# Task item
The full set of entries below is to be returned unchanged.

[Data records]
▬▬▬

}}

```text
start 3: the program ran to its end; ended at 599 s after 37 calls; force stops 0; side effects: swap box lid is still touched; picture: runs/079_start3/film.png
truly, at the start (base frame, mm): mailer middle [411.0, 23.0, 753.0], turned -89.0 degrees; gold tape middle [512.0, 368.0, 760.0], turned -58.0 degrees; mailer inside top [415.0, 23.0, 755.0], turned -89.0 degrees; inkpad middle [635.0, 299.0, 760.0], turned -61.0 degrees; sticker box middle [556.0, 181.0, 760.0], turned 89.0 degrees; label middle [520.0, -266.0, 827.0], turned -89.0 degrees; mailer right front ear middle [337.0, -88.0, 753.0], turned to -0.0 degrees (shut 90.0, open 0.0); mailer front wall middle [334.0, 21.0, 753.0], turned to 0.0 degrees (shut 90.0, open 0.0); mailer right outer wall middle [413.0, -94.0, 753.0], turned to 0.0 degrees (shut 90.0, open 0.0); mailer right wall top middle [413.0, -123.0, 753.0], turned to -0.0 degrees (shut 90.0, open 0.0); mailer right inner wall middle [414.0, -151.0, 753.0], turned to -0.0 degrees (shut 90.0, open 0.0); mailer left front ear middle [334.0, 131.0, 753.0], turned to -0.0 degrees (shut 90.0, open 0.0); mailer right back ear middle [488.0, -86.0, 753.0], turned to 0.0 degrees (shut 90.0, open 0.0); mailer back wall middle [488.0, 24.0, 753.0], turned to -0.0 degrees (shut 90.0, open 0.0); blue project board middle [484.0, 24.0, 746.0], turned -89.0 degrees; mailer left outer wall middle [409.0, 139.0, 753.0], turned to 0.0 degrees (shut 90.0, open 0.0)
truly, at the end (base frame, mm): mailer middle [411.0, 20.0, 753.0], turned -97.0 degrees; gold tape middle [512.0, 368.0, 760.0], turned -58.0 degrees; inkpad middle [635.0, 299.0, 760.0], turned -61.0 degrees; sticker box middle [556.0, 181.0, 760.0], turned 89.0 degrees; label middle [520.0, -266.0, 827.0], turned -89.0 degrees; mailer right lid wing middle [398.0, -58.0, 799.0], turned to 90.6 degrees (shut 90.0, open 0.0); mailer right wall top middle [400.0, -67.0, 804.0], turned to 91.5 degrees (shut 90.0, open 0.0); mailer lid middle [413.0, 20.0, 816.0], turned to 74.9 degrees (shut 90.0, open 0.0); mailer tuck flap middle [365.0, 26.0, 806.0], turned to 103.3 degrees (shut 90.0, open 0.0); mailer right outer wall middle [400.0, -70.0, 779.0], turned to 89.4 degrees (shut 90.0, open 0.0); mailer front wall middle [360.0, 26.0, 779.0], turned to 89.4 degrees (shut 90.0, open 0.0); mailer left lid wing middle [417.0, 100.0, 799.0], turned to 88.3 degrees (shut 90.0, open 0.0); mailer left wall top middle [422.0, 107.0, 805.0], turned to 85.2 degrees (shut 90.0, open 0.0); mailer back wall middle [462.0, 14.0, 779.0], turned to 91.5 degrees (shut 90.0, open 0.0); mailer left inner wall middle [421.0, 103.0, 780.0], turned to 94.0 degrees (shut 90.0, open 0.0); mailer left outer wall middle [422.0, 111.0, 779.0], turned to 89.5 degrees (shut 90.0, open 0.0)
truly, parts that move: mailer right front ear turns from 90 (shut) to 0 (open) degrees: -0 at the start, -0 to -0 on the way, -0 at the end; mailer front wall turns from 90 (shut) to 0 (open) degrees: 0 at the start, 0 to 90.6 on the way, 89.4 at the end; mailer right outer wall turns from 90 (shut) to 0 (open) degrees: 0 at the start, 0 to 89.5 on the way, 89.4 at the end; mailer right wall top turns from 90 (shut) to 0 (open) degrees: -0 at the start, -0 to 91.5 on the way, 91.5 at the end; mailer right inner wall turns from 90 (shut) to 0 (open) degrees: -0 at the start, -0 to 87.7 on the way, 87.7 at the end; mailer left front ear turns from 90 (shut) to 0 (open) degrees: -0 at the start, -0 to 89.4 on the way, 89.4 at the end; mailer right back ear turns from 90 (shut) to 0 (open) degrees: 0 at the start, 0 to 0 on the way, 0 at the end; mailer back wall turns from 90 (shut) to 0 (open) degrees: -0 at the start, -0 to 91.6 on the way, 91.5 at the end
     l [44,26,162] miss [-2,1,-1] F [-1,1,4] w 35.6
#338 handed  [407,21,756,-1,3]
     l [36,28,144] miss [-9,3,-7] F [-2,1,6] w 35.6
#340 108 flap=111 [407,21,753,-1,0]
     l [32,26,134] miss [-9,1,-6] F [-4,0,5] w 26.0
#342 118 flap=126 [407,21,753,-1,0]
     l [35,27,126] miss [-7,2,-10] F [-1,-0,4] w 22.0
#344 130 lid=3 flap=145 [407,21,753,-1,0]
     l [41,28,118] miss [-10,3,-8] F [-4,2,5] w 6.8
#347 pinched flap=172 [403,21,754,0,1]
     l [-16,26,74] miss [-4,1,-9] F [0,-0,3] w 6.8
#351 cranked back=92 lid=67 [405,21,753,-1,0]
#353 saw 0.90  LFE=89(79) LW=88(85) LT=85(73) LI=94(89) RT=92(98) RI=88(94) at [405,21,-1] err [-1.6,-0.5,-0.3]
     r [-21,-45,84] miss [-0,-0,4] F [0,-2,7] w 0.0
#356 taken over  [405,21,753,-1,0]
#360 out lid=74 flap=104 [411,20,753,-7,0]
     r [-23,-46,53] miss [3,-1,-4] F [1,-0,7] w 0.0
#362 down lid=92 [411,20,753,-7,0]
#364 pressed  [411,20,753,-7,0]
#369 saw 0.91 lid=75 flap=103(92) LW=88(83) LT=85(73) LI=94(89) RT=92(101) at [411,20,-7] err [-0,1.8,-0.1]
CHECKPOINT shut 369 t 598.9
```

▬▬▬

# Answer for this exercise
}}

```text
start 3: the program ran to its end; ended at 599 s after 37 calls; force stops 0; side effects: swap box lid is still touched; picture: runs/079_start3/film.png
truly, at the start (base frame, mm): mailer middle [411.0, 23.0, 753.0], turned -89.0 degrees; gold tape middle [512.0, 368.0, 760.0], turned -58.0 degrees; mailer inside top [415.0, 23.0, 755.0], turned -89.0 degrees; inkpad middle [635.0, 299.0, 760.0], turned -61.0 degrees; sticker box middle [556.0, 181.0, 760.0], turned 89.0 degrees; label middle [520.0, -266.0, 827.0], turned -89.0 degrees; mailer right front ear middle [337.0, -88.0, 753.0], turned to -0.0 degrees (shut 90.0, open 0.0); mailer front wall middle [334.0, 21.0, 753.0], turned to 0.0 degrees (shut 90.0, open 0.0); mailer right outer wall middle [413.0, -94.0, 753.0], turned to 0.0 degrees (shut 90.0, open 0.0); mailer right wall top middle [413.0, -123.0, 753.0], turned to -0.0 degrees (shut 90.0, open 0.0); mailer right inner wall middle [414.0, -151.0, 753.0], turned to -0.0 degrees (shut 90.0, open 0.0); mailer left front ear middle [334.0, 131.0, 753.0], turned to -0.0 degrees (shut 90.0, open 0.0); mailer right back ear middle [488.0, -86.0, 753.0], turned to 0.0 degrees (shut 90.0, open 0.0); mailer back wall middle [488.0, 24.0, 753.0], turned to -0.0 degrees (shut 90.0, open 0.0); blue project board middle [484.0, 24.0, 746.0], turned -89.0 degrees; mailer left outer wall middle [409.0, 139.0, 753.0], turned to 0.0 degrees (shut 90.0, open 0.0)
truly, at the end (base frame, mm): mailer middle [411.0, 20.0, 753.0], turned -97.0 degrees; gold tape middle [512.0, 368.0, 760.0], turned -58.0 degrees; inkpad middle [635.0, 299.0, 760.0], turned -61.0 degrees; sticker box middle [556.0, 181.0, 760.0], turned 89.0 degrees; label middle [520.0, -266.0, 827.0], turned -89.0 degrees; mailer right lid wing middle [398.0, -58.0, 799.0], turned to 90.6 degrees (shut 90.0, open 0.0); mailer right wall top middle [400.0, -67.0, 804.0], turned to 91.5 degrees (shut 90.0, open 0.0); mailer lid middle [413.0, 20.0, 816.0], turned to 74.9 degrees (shut 90.0, open 0.0); mailer tuck flap middle [365.0, 26.0, 806.0], turned to 103.3 degrees (shut 90.0, open 0.0); mailer right outer wall middle [400.0, -70.0, 779.0], turned to 89.4 degrees (shut 90.0, open 0.0); mailer front wall middle [360.0, 26.0, 779.0], turned to 89.4 degrees (shut 90.0, open 0.0); mailer left lid wing middle [417.0, 100.0, 799.0], turned to 88.3 degrees (shut 90.0, open 0.0); mailer left wall top middle [422.0, 107.0, 805.0], turned to 85.2 degrees (shut 90.0, open 0.0); mailer back wall middle [462.0, 14.0, 779.0], turned to 91.5 degrees (shut 90.0, open 0.0); mailer left inner wall middle [421.0, 103.0, 780.0], turned to 94.0 degrees (shut 90.0, open 0.0); mailer left outer wall middle [422.0, 111.0, 779.0], turned to 89.5 degrees (shut 90.0, open 0.0)
truly, parts that move: mailer right front ear turns from 90 (shut) to 0 (open) degrees: -0 at the start, -0 to -0 on the way, -0 at the end; mailer front wall turns from 90 (shut) to 0 (open) degrees: 0 at the start, 0 to 90.6 on the way, 89.4 at the end; mailer right outer wall turns from 90 (shut) to 0 (open) degrees: 0 at the start, 0 to 89.5 on the way, 89.4 at the end; mailer right wall top turns from 90 (shut) to 0 (open) degrees: -0 at the start, -0 to 91.5 on the way, 91.5 at the end; mailer right inner wall turns from 90 (shut) to 0 (open) degrees: -0 at the start, -0 to 87.7 on the way, 87.7 at the end; mailer left front ear turns from 90 (shut) to 0 (open) degrees: -0 at the start, -0 to 89.4 on the way, 89.4 at the end; mailer right back ear turns from 90 (shut) to 0 (open) degrees: 0 at the start, 0 to 0 on the way, 0 at the end; mailer back wall turns from 90 (shut) to 0 (open) degrees: -0 at the start, -0 to 91.6 on the way, 91.5 at the end
     l [44,26,162] miss [-2,1,-1] F [-1,1,4] w 35.6
#338 handed  [407,21,756,-1,3]
     l [36,28,144] miss [-9,3,-7] F [-2,1,6] w 35.6
#340 108 flap=111 [407,21,753,-1,0]
     l [32,26,134] miss [-9,1,-6] F [-4,0,5] w 26.0
#342 118 flap=126 [407,21,753,-1,0]
     l [35,27,126] miss [-7,2,-10] F [-1,-0,4] w 22.0
#344 130 lid=3 flap=145 [407,21,753,-1,0]
     l [41,28,118] miss [-10,3,-8] F [-4,2,5] w 6.8
#347 pinched flap=172 [403,21,754,0,1]
     l [-16,26,74] miss [-4,1,-9] F [0,-0,3] w 6.8
#351 cranked back=92 lid=67 [405,21,753,-1,0]
#353 saw 0.90  LFE=89(79) LW=88(85) LT=85(73) LI=94(89) RT=92(98) RI=88(94) at [405,21,-1] err [-1.6,-0.5,-0.3]
     r [-21,-45,84] miss [-0,-0,4] F [0,-2,7] w 0.0
#356 taken over  [405,21,753,-1,0]
#360 out lid=74 flap=104 [411,20,753,-7,0]
     r [-23,-46,53] miss [3,-1,-4] F [1,-0,7] w 0.0
#362 down lid=92 [411,20,753,-7,0]
#364 pressed  [411,20,753,-7,0]
#369 saw 0.91 lid=75 flap=103(92) LW=88(83) LT=85(73) LI=94(89) RT=92(101) at [411,20,-7] err [-0,1.8,-0.1]
CHECKPOINT shut 369 t 598.9
```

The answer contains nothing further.